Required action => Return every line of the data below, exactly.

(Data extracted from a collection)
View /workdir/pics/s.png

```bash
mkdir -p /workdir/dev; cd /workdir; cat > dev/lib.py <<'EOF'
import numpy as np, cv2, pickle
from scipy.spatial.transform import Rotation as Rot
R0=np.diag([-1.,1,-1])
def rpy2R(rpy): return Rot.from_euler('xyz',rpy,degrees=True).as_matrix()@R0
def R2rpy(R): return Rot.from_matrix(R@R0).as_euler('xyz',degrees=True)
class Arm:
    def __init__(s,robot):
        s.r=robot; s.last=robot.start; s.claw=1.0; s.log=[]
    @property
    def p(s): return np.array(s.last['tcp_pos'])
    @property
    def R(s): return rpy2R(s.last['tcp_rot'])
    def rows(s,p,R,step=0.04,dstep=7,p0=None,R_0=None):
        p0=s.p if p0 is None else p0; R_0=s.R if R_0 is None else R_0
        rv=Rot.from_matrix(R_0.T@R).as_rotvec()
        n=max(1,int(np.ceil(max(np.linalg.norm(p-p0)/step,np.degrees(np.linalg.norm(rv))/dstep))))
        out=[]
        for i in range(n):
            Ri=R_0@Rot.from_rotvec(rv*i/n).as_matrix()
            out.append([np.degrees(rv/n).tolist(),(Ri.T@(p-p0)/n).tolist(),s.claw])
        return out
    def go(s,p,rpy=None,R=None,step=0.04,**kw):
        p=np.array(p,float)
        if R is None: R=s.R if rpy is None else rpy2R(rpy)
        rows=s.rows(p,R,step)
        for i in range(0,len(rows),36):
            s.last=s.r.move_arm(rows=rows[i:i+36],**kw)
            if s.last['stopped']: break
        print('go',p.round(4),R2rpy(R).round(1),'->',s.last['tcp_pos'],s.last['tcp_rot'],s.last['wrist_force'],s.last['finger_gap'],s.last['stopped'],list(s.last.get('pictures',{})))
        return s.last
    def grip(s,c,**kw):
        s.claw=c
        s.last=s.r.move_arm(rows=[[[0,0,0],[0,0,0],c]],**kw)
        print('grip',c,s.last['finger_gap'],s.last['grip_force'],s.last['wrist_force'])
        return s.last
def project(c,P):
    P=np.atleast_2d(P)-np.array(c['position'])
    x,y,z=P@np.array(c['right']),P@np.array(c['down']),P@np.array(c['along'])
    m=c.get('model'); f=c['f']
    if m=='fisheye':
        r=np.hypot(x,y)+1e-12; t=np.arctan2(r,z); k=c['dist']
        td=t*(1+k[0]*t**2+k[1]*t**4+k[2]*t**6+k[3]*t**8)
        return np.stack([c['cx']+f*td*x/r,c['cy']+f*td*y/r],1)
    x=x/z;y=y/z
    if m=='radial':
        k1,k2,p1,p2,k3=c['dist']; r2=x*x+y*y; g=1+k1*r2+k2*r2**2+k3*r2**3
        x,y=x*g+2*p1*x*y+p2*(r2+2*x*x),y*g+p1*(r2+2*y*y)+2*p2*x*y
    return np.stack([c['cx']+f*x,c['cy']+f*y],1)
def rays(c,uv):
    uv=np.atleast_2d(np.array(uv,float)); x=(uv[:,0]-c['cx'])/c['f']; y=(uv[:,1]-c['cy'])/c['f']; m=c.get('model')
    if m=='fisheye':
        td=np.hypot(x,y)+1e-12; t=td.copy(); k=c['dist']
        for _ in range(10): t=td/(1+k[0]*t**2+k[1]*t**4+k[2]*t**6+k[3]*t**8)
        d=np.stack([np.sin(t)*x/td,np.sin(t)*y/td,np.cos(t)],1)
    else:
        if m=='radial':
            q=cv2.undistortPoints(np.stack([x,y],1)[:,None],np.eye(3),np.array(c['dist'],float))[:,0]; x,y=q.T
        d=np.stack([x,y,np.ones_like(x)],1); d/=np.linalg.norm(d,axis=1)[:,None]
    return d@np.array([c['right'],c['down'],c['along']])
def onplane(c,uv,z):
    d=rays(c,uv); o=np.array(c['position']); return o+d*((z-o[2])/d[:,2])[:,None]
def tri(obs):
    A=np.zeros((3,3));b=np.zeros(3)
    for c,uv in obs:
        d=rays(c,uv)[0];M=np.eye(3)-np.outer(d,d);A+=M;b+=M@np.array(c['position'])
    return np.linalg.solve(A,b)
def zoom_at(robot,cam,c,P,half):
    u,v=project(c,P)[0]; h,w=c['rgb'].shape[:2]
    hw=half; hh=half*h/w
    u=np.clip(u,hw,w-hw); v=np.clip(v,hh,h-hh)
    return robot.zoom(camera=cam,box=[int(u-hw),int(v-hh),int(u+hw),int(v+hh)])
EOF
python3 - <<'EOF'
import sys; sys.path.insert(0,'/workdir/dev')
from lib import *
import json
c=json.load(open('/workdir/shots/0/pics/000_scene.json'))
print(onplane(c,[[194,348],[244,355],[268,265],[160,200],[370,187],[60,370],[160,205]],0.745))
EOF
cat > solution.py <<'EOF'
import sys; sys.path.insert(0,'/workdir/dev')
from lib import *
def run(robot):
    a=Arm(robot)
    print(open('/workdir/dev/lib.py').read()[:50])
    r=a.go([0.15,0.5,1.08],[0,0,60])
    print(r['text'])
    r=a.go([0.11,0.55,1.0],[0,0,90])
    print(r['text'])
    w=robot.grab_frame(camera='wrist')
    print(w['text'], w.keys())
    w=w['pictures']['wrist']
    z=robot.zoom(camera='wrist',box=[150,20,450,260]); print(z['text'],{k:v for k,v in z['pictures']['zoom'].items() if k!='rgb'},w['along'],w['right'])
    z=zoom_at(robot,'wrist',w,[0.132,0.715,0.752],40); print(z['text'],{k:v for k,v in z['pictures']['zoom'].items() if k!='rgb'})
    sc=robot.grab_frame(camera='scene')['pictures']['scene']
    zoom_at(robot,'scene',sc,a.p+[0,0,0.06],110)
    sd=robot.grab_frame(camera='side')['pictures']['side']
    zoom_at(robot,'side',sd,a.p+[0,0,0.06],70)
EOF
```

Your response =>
View /workdir/pics/s.png

```bash
mkdir -p /workdir/dev; cd /workdir; cat > dev/lib.py <<'EOF'
import numpy as np, cv2, pickle
from scipy.spatial.transform import Rotation as Rot
R0=np.diag([-1.,1,-1])
def rpy2R(rpy): return Rot.from_euler('xyz',rpy,degrees=True).as_matrix()@R0
def R2rpy(R): return Rot.from_matrix(R@R0).as_euler('xyz',degrees=True)
class Arm:
    def __init__(s,robot):
        s.r=robot; s.last=robot.start; s.claw=1.0; s.log=[]
    @property
    def p(s): return np.array(s.last['tcp_pos'])
    @property
    def R(s): return rpy2R(s.last['tcp_rot'])
    def rows(s,p,R,step=0.04,dstep=7,p0=None,R_0=None):
        p0=s.p if p0 is None else p0; R_0=s.R if R_0 is None else R_0
        rv=Rot.from_matrix(R_0.T@R).as_rotvec()
        n=max(1,int(np.ceil(max(np.linalg.norm(p-p0)/step,np.degrees(np.linalg.norm(rv))/dstep))))
        out=[]
        for i in range(n):
            Ri=R_0@Rot.from_rotvec(rv*i/n).as_matrix()
            out.append([np.degrees(rv/n).tolist(),(Ri.T@(p-p0)/n).tolist(),s.claw])
        return out
    def go(s,p,rpy=None,R=None,step=0.04,**kw):
        p=np.array(p,float)
        if R is None: R=s.R if rpy is None else rpy2R(rpy)
        rows=s.rows(p,R,step)
        for i in range(0,len(rows),36):
            s.last=s.r.move_arm(rows=rows[i:i+36],**kw)
            if s.last['stopped']: break
        print('go',p.round(4),R2rpy(R).round(1),'->',s.last['tcp_pos'],s.last['tcp_rot'],s.last['wrist_force'],s.last['finger_gap'],s.last['stopped'],list(s.last.get('pictures',{})))
        return s.last
    def grip(s,c,**kw):
        s.claw=c
        s.last=s.r.move_arm(rows=[[[0,0,0],[0,0,0],c]],**kw)
        print('grip',c,s.last['finger_gap'],s.last['grip_force'],s.last['wrist_force'])
        return s.last
def project(c,P):
    P=np.atleast_2d(P)-np.array(c['position'])
    x,y,z=P@np.array(c['right']),P@np.array(c['down']),P@np.array(c['along'])
    m=c.get('model'); f=c['f']
    if m=='fisheye':
        r=np.hypot(x,y)+1e-12; t=np.arctan2(r,z); k=c['dist']
        td=t*(1+k[0]*t**2+k[1]*t**4+k[2]*t**6+k[3]*t**8)
        return np.stack([c['cx']+f*td*x/r,c['cy']+f*td*y/r],1)
    x=x/z;y=y/z
    if m=='radial':
        k1,k2,p1,p2,k3=c['dist']; r2=x*x+y*y; g=1+k1*r2+k2*r2**2+k3*r2**3
        x,y=x*g+2*p1*x*y+p2*(r2+2*x*x),y*g+p1*(r2+2*y*y)+2*p2*x*y
    return np.stack([c['cx']+f*x,c['cy']+f*y],1)
def rays(c,uv):
    uv=np.atleast_2d(np.array(uv,float)); x=(uv[:,0]-c['cx'])/c['f']; y=(uv[:,1]-c['cy'])/c['f']; m=c.get('model')
    if m=='fisheye':
        td=np.hypot(x,y)+1e-12; t=td.copy(); k=c['dist']
        for _ in range(10): t=td/(1+k[0]*t**2+k[1]*t**4+k[2]*t**6+k[3]*t**8)
        d=np.stack([np.sin(t)*x/td,np.sin(t)*y/td,np.cos(t)],1)
    else:
        if m=='radial':
            q=cv2.undistortPoints(np.stack([x,y],1)[:,None],np.eye(3),np.array(c['dist'],float))[:,0]; x,y=q.T
        d=np.stack([x,y,np.ones_like(x)],1); d/=np.linalg.norm(d,axis=1)[:,None]
    return d@np.array([c['right'],c['down'],c['along']])
def onplane(c,uv,z):
    d=rays(c,uv); o=np.array(c['position']); return o+d*((z-o[2])/d[:,2])[:,None]
def tri(obs):
    A=np.zeros((3,3));b=np.zeros(3)
    for c,uv in obs:
        d=rays(c,uv)[0];M=np.eye(3)-np.outer(d,d);A+=M;b+=M@np.array(c['position'])
    return np.linalg.solve(A,b)
def zoom_at(robot,cam,c,P,half):
    u,v=project(c,P)[0]; h,w=c['rgb'].shape[:2]
    hw=half; hh=half*h/w
    u=np.clip(u,hw,w-hw); v=np.clip(v,hh,h-hh)
    return robot.zoom(camera=cam,box=[int(u-hw),int(v-hh),int(u+hw),int(v+hh)])
EOF
python3 - <<'EOF'
import sys; sys.path.insert(0,'/workdir/dev')
from lib import *
import json
c=json.load(open('/workdir/shots/0/pics/000_scene.json'))
print(onplane(c,[[194,348],[244,355],[268,265],[160,200],[370,187],[60,370],[160,205]],0.745))
EOF
cat > solution.py <<'EOF'
import sys; sys.path.insert(0,'/workdir/dev')
from lib import *
def run(robot):
    a=Arm(robot)
    print(open('/workdir/dev/lib.py').read()[:50])
    r=a.go([0.15,0.5,1.08],[0,0,60])
    print(r['text'])
    r=a.go([0.11,0.55,1.0],[0,0,90])
    print(r['text'])
    w=robot.grab_frame(camera='wrist')
    print(w['text'], w.keys())
    w=w['pictures']['wrist']
    z=robot.zoom(camera='wrist',box=[150,20,450,260]); print(z['text'],{k:v for k,v in z['pictures']['zoom'].items() if k!='rgb'},w['along'],w['right'])
    z=zoom_at(robot,'wrist',w,[0.132,0.715,0.752],40); print(z['text'],{k:v for k,v in z['pictures']['zoom'].items() if k!='rgb'})
    sc=robot.grab_frame(camera='scene')['pictures']['scene']
    zoom_at(robot,'scene',sc,a.p+[0,0,0.06],110)
    sd=robot.grab_frame(camera='side')['pictures']['side']
    zoom_at(robot,'side',sd,a.p+[0,0,0.06],70)
EOF
```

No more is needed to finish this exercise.